There are currently two ways of defining observation transitions :
Directly from your model editor (Macao or GreatSPN). A transition with name starting by PROP_ is considered to be an observation transition and is treated accordingly.
Create a text file in which you define your observation transitions in a straightforward textual format. See page TobsFormat for a description of this text format. Pass this file as the "-p" (for properties) option to Snow.
Export the model to GreatSPN .net/.def format using Snow.
From Macao, simply invoke the GreatSPN tools. Model will be generated in
I think all you need is to use one of the menu entries ending with RG or SRG, and the .net/.def files will appear in the depths of the FrameKit workspace.
This export can fail badly on syntax errors (hence the previous step).
2.3. Preparing the model for GreatSPN
Once you've got the .net/.def files, you have to process them through the trans2prop.pl script. There is one version in ~adl/data/work/trans2prop.pl, but I know Yann and Soheib have an improved one so it could read net drawn using the drawing tool of GreatSPN.
If you have toto.net and toto.def, the process should look as follows.
% ls toto.* toto.def toto.net % trans2prop.pl toto % mv toto.nettmp toto.net % ls toto.* toto.def toto.net toto.tobs
Do not forget this mv.
The resulting toto.tobs contains all the observing transitions that have been extracted from toto.net.
2.4. Model-checking with Spot
Go back into Spot's source tree, and visit the iface/gspn/ directory. Amongst other things, this directory should contain two programs named ltlgspn-rg and ltlgspn-srg. These two programs can be used identically, only the GreatSPN implementation changes. They should display their usage when run without argument.

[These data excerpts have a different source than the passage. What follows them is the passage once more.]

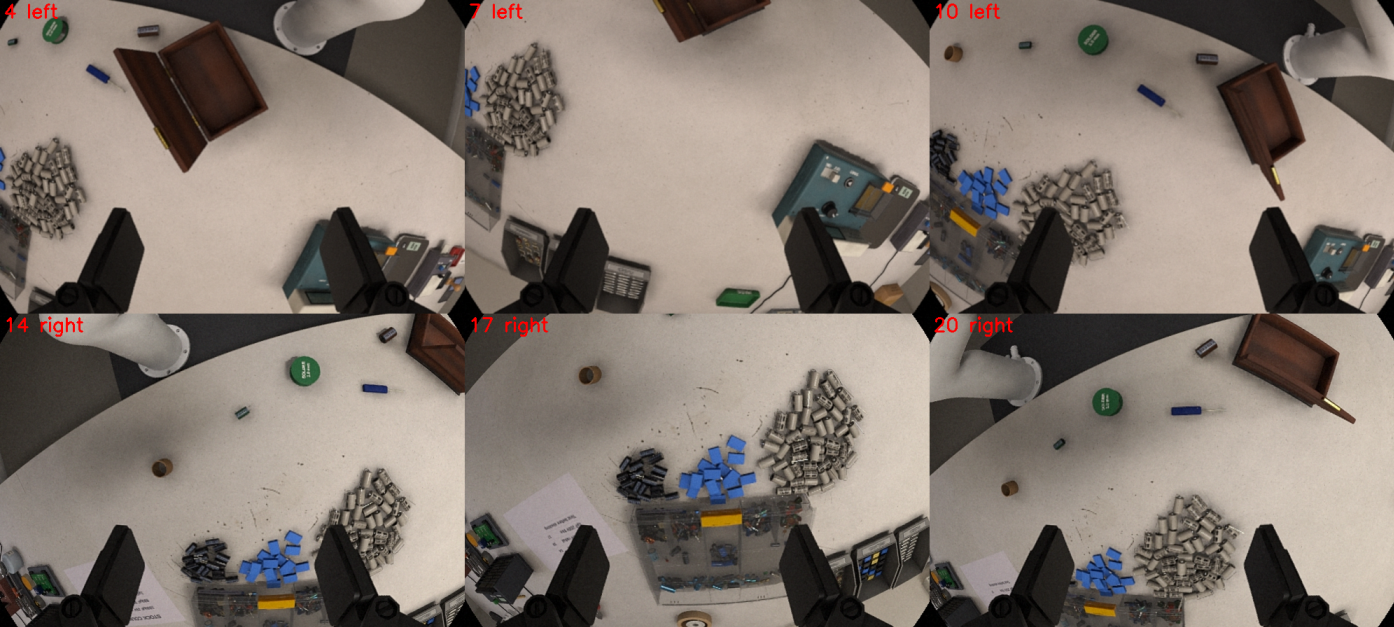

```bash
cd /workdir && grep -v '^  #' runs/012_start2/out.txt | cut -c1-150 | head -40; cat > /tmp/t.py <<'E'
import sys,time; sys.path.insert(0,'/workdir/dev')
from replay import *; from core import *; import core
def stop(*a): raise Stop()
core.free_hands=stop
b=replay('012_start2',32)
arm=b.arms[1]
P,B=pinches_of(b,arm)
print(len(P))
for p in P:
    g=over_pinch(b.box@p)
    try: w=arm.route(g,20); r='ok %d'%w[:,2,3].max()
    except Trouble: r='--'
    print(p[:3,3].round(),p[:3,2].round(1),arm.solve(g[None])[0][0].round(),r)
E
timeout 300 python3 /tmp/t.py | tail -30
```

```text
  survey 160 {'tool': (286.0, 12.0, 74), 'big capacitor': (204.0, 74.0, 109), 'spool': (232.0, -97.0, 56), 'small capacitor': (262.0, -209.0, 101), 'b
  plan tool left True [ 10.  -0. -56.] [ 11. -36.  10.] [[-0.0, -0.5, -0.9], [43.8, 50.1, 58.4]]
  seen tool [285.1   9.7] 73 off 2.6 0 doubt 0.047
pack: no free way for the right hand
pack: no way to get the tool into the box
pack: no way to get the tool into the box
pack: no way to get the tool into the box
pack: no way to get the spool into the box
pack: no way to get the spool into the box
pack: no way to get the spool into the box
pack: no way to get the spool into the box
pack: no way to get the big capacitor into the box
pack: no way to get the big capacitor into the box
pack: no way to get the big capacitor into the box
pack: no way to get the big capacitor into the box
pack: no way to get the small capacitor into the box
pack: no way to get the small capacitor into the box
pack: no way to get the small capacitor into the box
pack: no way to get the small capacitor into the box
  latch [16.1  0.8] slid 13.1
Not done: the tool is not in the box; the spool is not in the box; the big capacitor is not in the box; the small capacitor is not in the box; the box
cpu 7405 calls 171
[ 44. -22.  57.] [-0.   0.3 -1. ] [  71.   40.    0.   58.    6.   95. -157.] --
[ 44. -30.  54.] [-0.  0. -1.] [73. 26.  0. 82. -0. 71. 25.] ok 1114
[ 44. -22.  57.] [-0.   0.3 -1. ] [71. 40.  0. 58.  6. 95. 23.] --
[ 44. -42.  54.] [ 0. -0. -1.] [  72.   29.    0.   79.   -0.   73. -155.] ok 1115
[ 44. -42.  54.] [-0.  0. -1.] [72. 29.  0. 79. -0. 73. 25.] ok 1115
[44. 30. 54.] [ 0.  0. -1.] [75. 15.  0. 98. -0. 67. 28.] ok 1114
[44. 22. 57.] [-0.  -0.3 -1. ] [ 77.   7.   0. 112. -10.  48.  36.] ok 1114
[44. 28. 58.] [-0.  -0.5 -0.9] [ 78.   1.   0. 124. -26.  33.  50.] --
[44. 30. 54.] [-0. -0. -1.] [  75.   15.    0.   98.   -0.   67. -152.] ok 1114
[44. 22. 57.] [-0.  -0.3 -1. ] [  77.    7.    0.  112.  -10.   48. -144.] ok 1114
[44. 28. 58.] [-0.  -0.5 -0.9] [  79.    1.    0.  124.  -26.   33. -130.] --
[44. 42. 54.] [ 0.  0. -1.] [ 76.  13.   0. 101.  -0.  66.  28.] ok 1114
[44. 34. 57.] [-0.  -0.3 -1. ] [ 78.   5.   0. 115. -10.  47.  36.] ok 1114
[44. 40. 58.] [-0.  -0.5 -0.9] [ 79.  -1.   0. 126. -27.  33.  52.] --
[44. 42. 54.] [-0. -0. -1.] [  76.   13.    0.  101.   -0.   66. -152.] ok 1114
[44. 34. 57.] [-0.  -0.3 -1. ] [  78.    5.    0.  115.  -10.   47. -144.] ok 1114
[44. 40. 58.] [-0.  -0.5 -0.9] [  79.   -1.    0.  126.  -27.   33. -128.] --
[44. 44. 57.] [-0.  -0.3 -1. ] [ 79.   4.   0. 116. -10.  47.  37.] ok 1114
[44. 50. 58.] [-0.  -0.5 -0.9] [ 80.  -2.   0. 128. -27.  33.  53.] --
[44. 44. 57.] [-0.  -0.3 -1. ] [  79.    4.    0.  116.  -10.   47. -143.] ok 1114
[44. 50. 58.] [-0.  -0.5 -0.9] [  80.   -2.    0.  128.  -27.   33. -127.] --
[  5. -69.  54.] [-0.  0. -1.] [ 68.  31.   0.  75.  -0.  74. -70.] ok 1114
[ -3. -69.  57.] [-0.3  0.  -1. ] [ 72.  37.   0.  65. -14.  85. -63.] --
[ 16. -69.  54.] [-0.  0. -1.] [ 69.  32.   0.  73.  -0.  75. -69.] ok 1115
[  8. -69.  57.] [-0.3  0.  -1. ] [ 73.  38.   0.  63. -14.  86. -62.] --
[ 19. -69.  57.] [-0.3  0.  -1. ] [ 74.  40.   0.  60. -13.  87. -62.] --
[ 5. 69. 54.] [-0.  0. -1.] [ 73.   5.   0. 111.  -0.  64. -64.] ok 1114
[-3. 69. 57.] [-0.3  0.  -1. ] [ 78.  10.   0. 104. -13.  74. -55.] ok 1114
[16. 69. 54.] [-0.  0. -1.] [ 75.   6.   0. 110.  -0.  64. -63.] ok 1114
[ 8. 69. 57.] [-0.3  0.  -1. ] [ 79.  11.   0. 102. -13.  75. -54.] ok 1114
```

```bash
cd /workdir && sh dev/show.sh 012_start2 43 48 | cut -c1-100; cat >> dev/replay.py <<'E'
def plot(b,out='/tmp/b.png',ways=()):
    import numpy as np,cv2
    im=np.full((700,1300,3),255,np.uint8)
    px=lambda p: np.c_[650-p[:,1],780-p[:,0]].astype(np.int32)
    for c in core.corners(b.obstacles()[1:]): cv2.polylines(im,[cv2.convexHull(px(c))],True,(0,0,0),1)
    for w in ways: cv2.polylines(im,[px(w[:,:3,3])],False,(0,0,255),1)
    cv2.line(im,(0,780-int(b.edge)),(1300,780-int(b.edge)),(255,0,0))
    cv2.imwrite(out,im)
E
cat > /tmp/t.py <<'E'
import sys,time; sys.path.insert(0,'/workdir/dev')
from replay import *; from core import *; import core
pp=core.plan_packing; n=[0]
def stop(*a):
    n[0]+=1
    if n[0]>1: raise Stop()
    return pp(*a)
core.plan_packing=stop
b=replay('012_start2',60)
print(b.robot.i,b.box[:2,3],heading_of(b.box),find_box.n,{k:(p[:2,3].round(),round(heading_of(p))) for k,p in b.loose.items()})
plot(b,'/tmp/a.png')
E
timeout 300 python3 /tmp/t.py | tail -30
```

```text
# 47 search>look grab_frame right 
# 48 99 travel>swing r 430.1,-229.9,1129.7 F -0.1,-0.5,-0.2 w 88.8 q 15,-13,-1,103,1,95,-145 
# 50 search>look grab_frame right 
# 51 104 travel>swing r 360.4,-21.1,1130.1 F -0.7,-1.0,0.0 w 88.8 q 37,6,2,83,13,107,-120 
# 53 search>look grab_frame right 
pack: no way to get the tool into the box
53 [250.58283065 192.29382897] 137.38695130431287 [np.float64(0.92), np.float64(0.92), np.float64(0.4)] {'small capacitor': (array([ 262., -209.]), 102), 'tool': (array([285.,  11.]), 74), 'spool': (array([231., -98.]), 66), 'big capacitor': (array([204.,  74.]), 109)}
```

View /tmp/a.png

If your toto model contains two observing transitions PROP_FOO and PROP_BAR, you can verify the LtlFormula FOO U BAR with
% ./ltlgspn-srg -e -f '!("FOO" U BAR)' FOO BAR
F is an LTL operator, so FOO needs double-quotes so that Spot does not interpret it as F(OO). (See LtlSyntax for details.)
- in this interface it's the user's job to negate the formula to verify
(hence the leading ! operator).
Let me stress that these are test programs for Spot and should not be used in FrameKit as-is. (In fact these are scripts that run some hidden binaries in a way they can use the Spot library even though it is not installed. That's why you cannot move them.) Decent user utilities with an interface suitable to FrameKit have yet to be done, and once that is done they will be installed by make install.
3. Using Soheib's work (SSP)
You should prepare the following elements:
a toto.def/toto.net pair for the symmetric par of the model
a control automaton toto.con with the asymmetries
a file defining the atomic properties toto.prop
Ask Soheib for details. I've stored one of his example in ~adl/data/ex-soheib-ssp/.
In Spot's iface/gspn/ you can use ./ltlgspn-ssp like the two other, except you must additionally specify the control automaton. ./ltlgspn-ssp also allow three emptiness-check variants corresponding to Soheib's works on inclusion checking.
./ltlgspn-ssp -c -e2 -f ~adl/data/ex-soheib-ssp/WCSsym \ 'AT2 U ID2' ~adl/data/ex-soheib-ssp/WCSsym.con AT2 ID2
Beware that the -c option (which computes a counter-example instead of a empty/non-empty answer) can be very expensive because it enumerate all the paths in a strongly connected component. (This is true for ltlgspn-rg and ltlgspn-srg as well.)